The computer readable medium may be embodied in the electronic device; or may exist separately without being assembled into the electronic device. The computer readable medium carries one or more programs which, when executed by the electronic device, cause the electronic device to: acquiring a target obstacle within a preset distance range according to a vehicle-mounted sensor; acquiring a blind area polygon of a perception blind area based on the target barrier; obtaining a relation lane associated with the current lane of the vehicle according to the high-precision map; acquiring a collision intersection point of the relation lane and the blind area polygon, and determining the collision intersection point closest to the current lane of the vehicle as a target intersection point; and determining the expected speed of the host vehicle according to the target intersection point so as to reduce the collision risk between the host vehicle and the obstacle in the perception blind area.
Optionally, when the one or more programs are executed by the electronic device, the electronic device may further perform other steps described in the above embodiments.
In the context of this disclosure, a machine-readable medium may be a tangible medium that can contain, or store a program for use by or in connection with an instruction execution system, apparatus, or device. The machine-readable medium may be a machine-readable signal medium or a machine-readable storage medium. A machine-readable medium may include, but is not limited to, an electronic, magnetic, optical, electromagnetic, infrared, or semiconductor system, apparatus, or device, or any suitable combination of the foregoing. More specific examples of a machine-readable storage medium would include an electrical connection based on one or more wires, a portable computer diskette, a hard disk, a Random Access Memory (RAM), a read-only memory (ROM), an erasable programmable read-only memory (EPROM or flash memory), an optical fiber, a portable compact disc read-only memory (CD-ROM), an optical storage device, a magnetic storage device, or any suitable combination of the foregoing.
acquiring a target obstacle within a preset distance range according to a vehicle-mounted sensor;
acquiring a blind area polygon of a perception blind area based on the target barrier;
obtaining a relation lane associated with the current lane of the vehicle according to the high-precision map;
acquiring a collision intersection point of the relation lane and the blind area polygon, and determining the collision intersection point closest to the current lane of the vehicle as a target intersection point;
and determining the expected speed of the host vehicle according to the target intersection point so as to reduce the collision risk between the host vehicle and the obstacle in the perception blind area.
acquiring all obstacles in a preset distance range through the vehicle-mounted sensor, and performing type filtering on all the obstacles to acquire a first filtered obstacle;
and determining a first obstacle with a height larger than the height of the vehicle as a target obstacle.

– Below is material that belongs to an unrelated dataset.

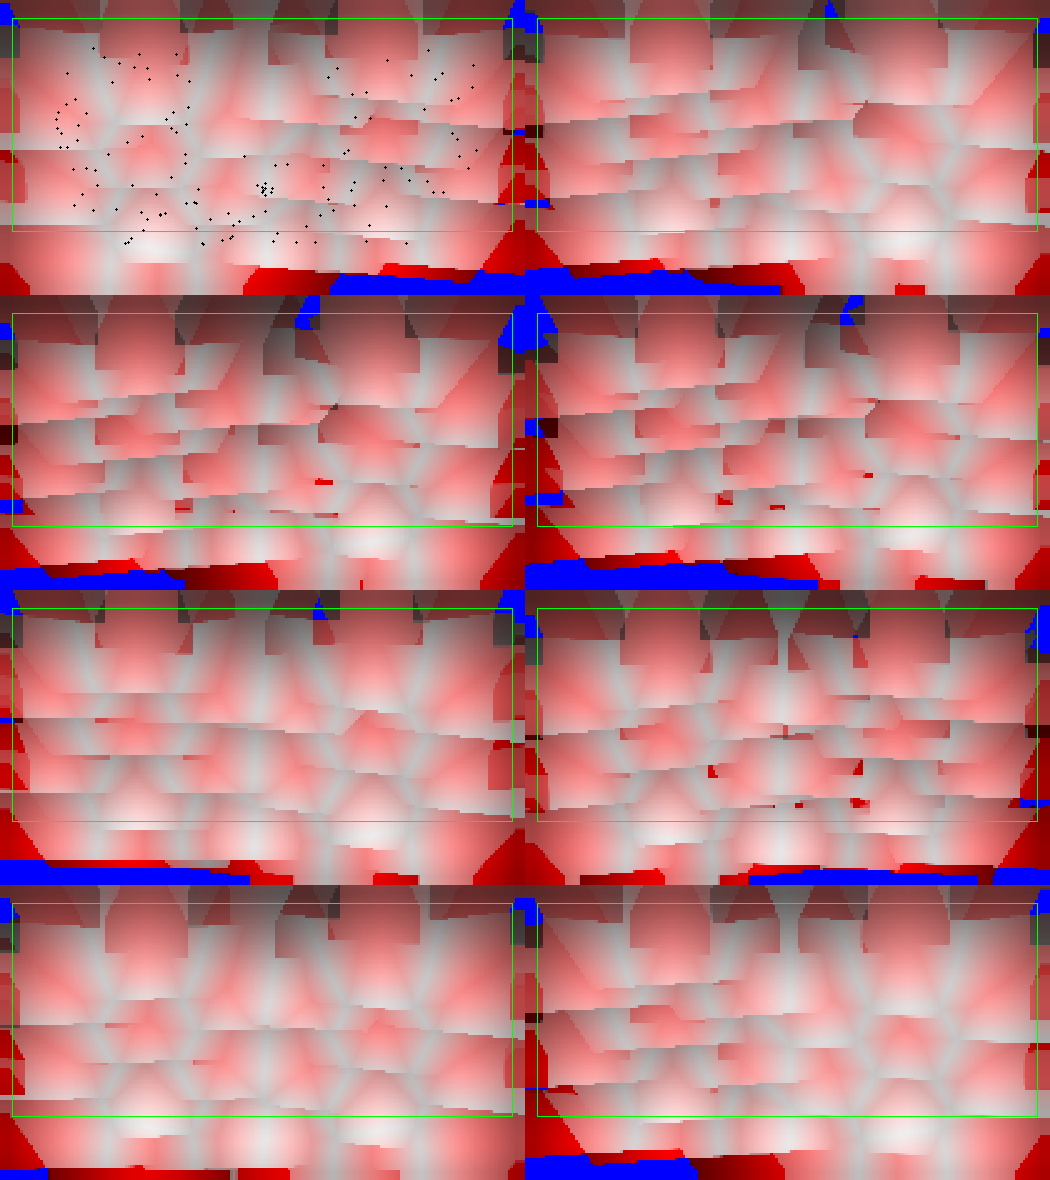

Scheme 3, the method according to scheme 1 or 2, where obtaining a blind area polygon of a perception blind area based on the target obstacle includes:
according to the position relation between the target obstacle and the vehicle-mounted sensor, acquiring a tangent point of the target obstacle and a tangent line which initially passes through the tangent point from the vehicle-mounted sensor based on a first preset algorithm;
extending the tangent line by a preset length along a direction away from the vehicle to obtain a vertex;
and determining a blind area polygon of the perception blind area according to the tangent point and the vertex.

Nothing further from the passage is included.